Für den Berliner Tagesspiegel (22.3.2006) war seinerzeit Christoph Funke nach Leipzig gereist, um zu vermelden: "Sorgsam folgt Petras den monologischen Erinnerungsberichten, bis zum radikalen Kehraus, der eine Spur von Hoffnung birgt – wenn alles abgefahren, vernichtet ist, mag ein neuer Anfang möglich sein." Petras mische den "kleinstädtischen Alltag ungeniert auf, mit Pantomime, Slapstick, clownesken Frechheiten, mit Tanz und Gesang. Hinter jeder Handlung steckt Verdruckstes, Verschämtes, Verstecktes, das Verlangen nach Öffentlichkeit und die Scheu vor ihr durchkreuzen sich". Wie der Roman erzähle so auch "die Theaterfassung eine in viele Stücke zerrissene Geschichte, frei in den zeitlichen Abläufen". Die Inszenierung dränge damit "auf Nachdenken über Geschichte, über Vergangenheit in Deutschland".

Nach der Leipziger Premiere zog die Inszenierung nach Frankfurt am Main, wo sie am 7. April 2006 mit einer an "Horns Ende" gekoppelten Adaption des Hein-Romans von 2005, "In seiner frühen Kindheit ein Garten", zu einem Doppel-Hein-Projekt wurde.

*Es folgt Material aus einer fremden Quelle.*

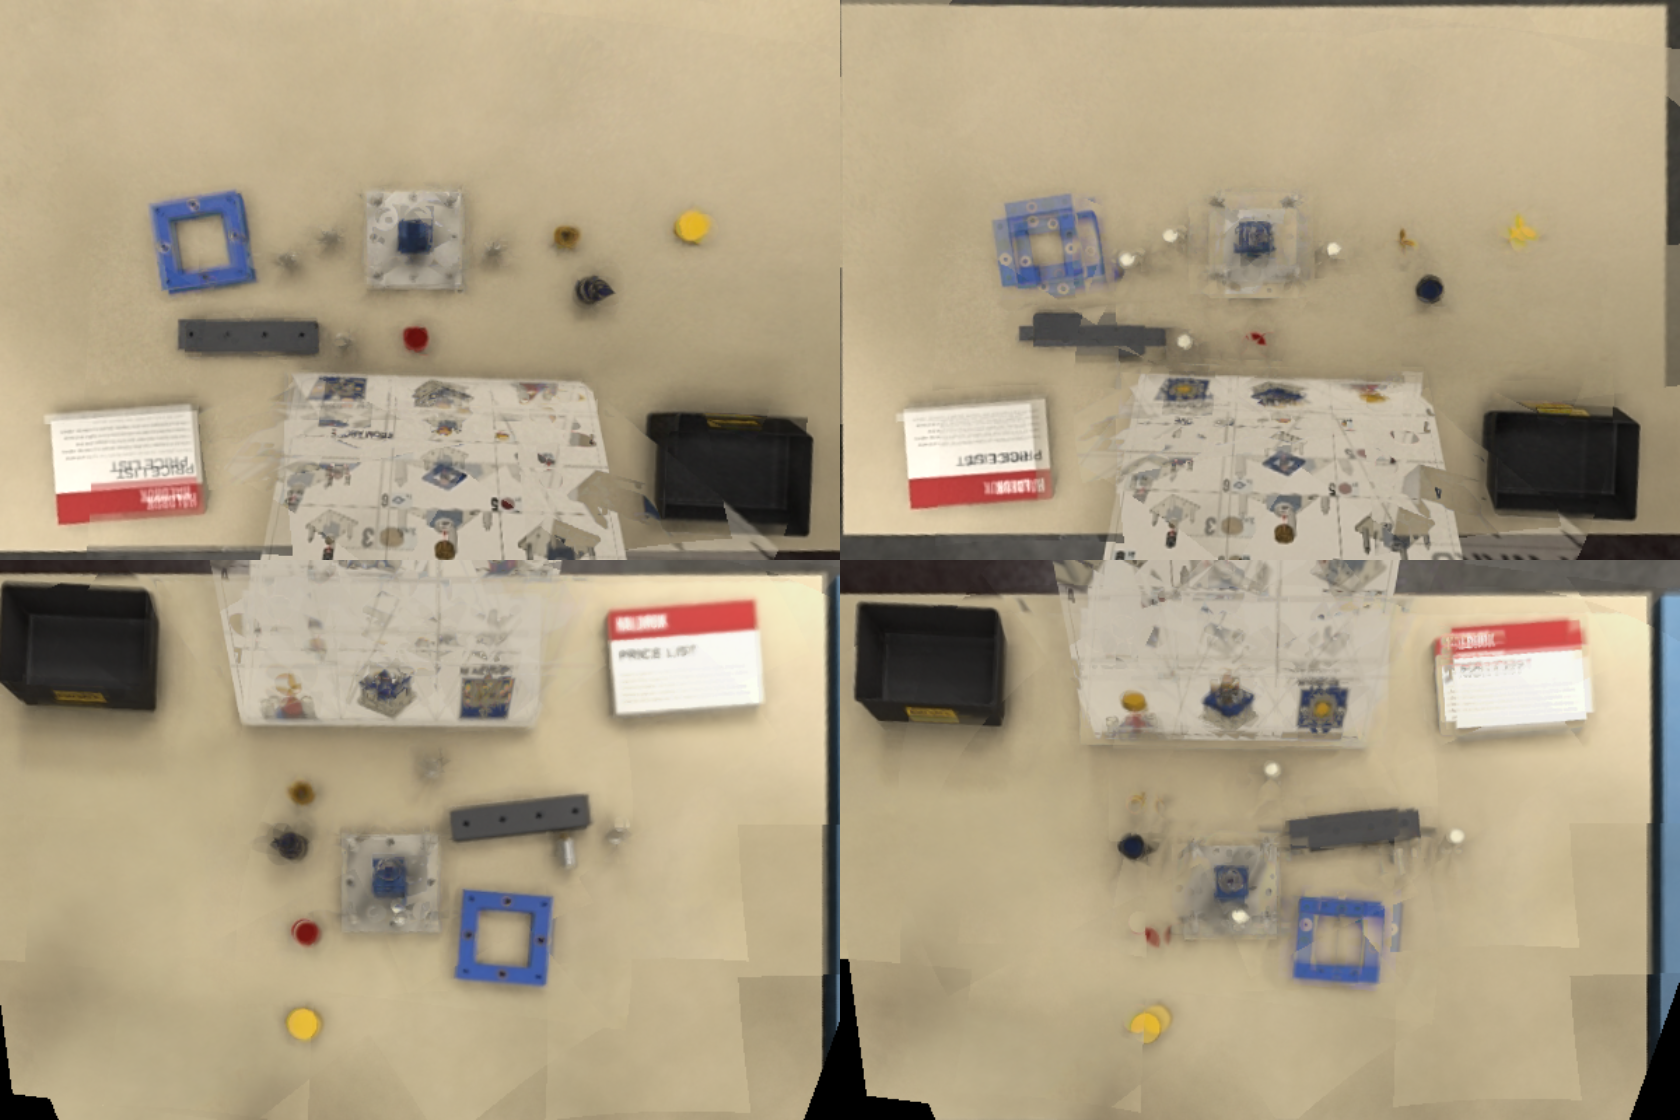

Beide Theaterfassungen verfasste und inszenierte – Armin Petras, natürlich. Und in der taz (11.4.2006) begriff Kristin Becker damals den "Horns Ende"- Teil als ein "kleinstädtisches Panoptikum gescheiterter Träume, in dem die Fehltritte und Lebenslügen der unterschiedlichen Figuren als groteske Revue zur Popmusik der späten DDR vorbeiziehen". Allerdings schramme die Angelegenheit "nur knapp an einer Seifenoper" vorbei.